Michael Preece, the script supervisor turned director who called the shots on multiple episodes of series including Hunter, Dallas and Walker, Texas Ranger, died Thursday. He was 88.
Preece died of heart failure at his Brentwood home in Los Angeles, his daughter, Gretchen Preece-Newman — wife of two-time Oscar-winning singer-songwriter Randy Newman — told The Hollywood Reporter.
Preece directed 19 episodes of NBC’s Hunter from 1984-90 during the show’s first six seasons; 62 installments of CBS’ Dallas from 1981-91 (seasons four through 14), plus the 1997 reunion telefilm War of the Ewings; and 70 episodes of CBS’ Walker, Texas Ranger during its nine-season, 1993-2001 run.
Preece also worked on The Bionic Woman, Barnaby Jones, Fantasy Island, Flamingo Road, T.J. Hooker, The New Mike Hammer, Riptide, Knots Landing, Falcon Crest, MacGyver, 7th Heaven and many other series before calling it a career in 2007.
Michael Conway Preece was born in Los Angeles on Sept. 15, 1936. His mother, Thelma, founded the Script Clerks Guild (later IATSE’s Script Supervisor Local 871), and his father, Harold, was a cigarette and cigar salesman.
Preece graduated from Alexander Hamilton High School and while a freshman at Santa Monica City College during the summer of 1955 landed a job in set continuity on the syndicated series Waterfront, starring Preston Foster.
He then worked as a script supervisor for all three seasons of NBC’s I Spy (1965-68) and on films including The Old Man and the Sea (1958), Mutiny on the Bounty (1962), How the West Was Won (1962), True Grit (1969), The Hawaiians (1970), The Getaway (1972), The Paper Chase (1973) and Breakheart Pass (1975).
Preece graduated to director in ’75 on an episode of ABC’s The Streets of San Francisco and went on to helm two features, The Prize Fighter (1979) and Beretta’s Island (1993).

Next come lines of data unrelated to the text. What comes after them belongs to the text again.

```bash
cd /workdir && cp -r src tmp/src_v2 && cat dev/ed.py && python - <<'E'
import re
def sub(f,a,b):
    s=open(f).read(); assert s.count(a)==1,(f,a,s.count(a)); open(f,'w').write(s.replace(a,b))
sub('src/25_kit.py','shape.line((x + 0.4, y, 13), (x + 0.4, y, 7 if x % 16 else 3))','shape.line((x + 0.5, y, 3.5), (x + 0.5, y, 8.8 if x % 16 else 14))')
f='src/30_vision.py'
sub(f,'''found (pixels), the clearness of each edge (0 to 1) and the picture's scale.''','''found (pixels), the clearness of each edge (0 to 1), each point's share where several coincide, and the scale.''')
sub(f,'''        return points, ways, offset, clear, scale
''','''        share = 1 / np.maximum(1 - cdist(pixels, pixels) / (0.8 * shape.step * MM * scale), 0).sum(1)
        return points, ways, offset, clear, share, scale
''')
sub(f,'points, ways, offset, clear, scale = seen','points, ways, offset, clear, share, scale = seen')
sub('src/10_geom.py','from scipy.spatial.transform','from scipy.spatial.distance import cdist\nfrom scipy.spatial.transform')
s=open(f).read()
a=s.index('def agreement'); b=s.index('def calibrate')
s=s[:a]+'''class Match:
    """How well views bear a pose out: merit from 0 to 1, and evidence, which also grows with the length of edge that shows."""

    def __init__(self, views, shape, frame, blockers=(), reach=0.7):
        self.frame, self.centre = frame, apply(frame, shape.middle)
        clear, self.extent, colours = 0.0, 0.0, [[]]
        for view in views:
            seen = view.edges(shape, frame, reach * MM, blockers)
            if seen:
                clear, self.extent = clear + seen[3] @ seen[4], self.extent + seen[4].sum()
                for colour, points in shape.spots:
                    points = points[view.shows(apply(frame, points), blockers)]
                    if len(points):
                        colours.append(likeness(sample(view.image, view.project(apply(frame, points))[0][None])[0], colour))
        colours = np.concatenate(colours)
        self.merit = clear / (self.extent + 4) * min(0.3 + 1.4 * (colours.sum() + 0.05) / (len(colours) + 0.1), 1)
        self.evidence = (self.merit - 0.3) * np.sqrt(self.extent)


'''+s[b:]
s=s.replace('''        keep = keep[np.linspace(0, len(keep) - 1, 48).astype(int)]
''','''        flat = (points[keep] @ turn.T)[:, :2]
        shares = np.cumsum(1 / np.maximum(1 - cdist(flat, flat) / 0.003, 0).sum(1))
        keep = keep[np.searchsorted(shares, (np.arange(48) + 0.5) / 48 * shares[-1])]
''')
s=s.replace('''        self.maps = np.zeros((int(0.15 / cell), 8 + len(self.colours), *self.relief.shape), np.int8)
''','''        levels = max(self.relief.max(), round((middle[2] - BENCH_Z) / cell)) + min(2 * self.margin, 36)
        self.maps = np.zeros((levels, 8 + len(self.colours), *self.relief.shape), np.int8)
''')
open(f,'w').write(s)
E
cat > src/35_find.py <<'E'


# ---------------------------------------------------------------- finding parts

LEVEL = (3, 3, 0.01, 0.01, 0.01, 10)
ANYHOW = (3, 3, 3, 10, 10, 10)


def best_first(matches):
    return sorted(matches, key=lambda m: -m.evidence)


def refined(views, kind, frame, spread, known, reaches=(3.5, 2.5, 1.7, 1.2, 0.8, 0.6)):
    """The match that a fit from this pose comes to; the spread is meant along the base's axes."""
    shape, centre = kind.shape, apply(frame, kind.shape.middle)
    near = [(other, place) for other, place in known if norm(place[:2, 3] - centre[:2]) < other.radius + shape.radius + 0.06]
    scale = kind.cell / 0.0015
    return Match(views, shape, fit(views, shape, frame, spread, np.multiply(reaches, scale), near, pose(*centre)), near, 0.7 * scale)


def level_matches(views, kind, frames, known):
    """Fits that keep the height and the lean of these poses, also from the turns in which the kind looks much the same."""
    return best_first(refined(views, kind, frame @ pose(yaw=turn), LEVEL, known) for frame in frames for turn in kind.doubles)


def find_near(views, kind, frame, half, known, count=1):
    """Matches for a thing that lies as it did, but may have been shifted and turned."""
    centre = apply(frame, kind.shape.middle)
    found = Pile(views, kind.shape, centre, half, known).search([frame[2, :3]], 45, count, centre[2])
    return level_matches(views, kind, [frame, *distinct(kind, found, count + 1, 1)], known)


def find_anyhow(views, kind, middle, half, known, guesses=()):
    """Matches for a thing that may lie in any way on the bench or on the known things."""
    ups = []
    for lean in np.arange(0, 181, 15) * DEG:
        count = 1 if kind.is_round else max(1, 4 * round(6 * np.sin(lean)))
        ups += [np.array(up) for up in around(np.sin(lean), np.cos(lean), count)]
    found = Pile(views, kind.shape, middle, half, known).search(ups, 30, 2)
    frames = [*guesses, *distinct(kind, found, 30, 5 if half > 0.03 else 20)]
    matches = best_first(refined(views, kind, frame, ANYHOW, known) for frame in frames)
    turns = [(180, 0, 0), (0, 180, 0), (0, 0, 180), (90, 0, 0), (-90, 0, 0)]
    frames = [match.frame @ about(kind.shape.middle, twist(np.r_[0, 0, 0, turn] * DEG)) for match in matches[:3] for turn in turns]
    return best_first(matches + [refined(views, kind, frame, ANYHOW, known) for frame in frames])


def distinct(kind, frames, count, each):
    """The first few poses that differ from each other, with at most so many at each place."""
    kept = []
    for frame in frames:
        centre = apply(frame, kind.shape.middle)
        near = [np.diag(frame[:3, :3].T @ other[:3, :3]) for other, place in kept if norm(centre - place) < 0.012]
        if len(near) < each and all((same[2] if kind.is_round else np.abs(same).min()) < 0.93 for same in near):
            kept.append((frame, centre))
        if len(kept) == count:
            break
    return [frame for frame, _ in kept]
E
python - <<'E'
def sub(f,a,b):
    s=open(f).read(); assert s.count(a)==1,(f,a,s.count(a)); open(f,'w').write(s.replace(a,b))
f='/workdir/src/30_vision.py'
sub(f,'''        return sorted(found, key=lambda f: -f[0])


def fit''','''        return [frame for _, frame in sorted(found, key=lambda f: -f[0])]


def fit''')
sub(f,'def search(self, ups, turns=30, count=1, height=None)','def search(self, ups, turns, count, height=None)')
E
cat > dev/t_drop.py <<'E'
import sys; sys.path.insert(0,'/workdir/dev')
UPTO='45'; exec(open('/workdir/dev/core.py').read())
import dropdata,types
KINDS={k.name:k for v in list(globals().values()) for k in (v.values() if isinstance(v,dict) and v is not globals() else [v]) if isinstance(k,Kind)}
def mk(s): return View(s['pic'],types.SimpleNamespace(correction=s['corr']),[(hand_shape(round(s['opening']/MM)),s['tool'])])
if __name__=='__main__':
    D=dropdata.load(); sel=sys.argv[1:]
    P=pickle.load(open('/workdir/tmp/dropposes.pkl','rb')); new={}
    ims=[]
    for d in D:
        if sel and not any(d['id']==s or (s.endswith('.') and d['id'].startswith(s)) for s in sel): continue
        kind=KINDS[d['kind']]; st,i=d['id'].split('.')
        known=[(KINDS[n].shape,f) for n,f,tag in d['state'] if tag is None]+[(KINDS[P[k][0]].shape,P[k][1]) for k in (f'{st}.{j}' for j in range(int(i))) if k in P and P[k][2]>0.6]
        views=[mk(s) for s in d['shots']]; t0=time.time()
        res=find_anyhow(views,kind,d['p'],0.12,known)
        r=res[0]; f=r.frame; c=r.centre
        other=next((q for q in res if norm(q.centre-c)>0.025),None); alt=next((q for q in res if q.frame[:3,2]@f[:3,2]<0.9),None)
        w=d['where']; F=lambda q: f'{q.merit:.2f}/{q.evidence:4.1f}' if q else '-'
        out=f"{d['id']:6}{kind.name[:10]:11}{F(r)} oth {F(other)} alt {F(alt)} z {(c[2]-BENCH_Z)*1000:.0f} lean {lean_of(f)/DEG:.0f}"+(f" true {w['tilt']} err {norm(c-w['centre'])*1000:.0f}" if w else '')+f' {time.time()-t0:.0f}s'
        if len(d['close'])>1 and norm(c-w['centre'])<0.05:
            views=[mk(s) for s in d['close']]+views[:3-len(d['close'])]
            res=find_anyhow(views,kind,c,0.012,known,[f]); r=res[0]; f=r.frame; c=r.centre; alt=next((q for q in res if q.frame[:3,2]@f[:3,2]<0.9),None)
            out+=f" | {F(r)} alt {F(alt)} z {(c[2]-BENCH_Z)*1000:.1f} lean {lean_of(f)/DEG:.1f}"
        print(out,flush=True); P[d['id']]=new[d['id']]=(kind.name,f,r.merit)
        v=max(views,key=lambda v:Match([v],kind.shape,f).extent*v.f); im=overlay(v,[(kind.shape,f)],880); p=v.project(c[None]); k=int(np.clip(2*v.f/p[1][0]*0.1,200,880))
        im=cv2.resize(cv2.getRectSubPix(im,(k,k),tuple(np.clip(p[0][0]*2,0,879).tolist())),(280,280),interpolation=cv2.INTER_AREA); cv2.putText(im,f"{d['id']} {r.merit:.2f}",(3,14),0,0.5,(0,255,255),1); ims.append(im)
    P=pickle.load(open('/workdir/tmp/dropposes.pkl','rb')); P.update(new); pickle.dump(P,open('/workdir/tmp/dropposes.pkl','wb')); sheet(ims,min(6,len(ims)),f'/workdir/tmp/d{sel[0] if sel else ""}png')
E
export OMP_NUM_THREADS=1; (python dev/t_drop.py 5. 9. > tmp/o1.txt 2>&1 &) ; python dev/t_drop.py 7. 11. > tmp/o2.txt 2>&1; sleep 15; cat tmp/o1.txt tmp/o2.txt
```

Preece by far directed the most Walker, Texas Ranger episodes, and on Dallas, only Leonard Katzman helmed more (only five more, in fact).
In a 2012 interview, Preece said there was a saying on the set of Dallas that the show was “director proof,” meaning no director could screw it up.
“Larry [Hagman] knew his character. He had a tendency to go a little bigger than was needed, so you’d try to curb him a little bit,” he noted. “Or if he didn’t know his lines well, sometimes he would have them written on cue cards and I’d say, ‘Larry, you sound like you’re reading it.’ But basically, he needed very little direction — and that was true of much of the cast. They made it easy.”
Preece was a longtime employee of Lorimar Productions, and before he would ever a direct on Dallas, he filmed each castmember firing a gun in order to ensure that no one would know who really shot Hagman’s J.R. Ewing in the show’s iconic third-season cliff-hanger that aired in March 1980.
In addition to his daughter — she said her dad was especially proud to have such an accomplished musician as Newman as his son-in-law — survivors include his son, Gary; grandchildren Jason, Ariana, Molly, Patrick, Alice and Adrian; great-grandchildren Jason and Emma; and great-great-grandson Julian.
He met his first wife, Paula, at Hamilton, and they were married from 1953 until their 1968 divorce. He was then married to Hollywood hairstylist Evelyn Preece from 1969 until her 2017 death.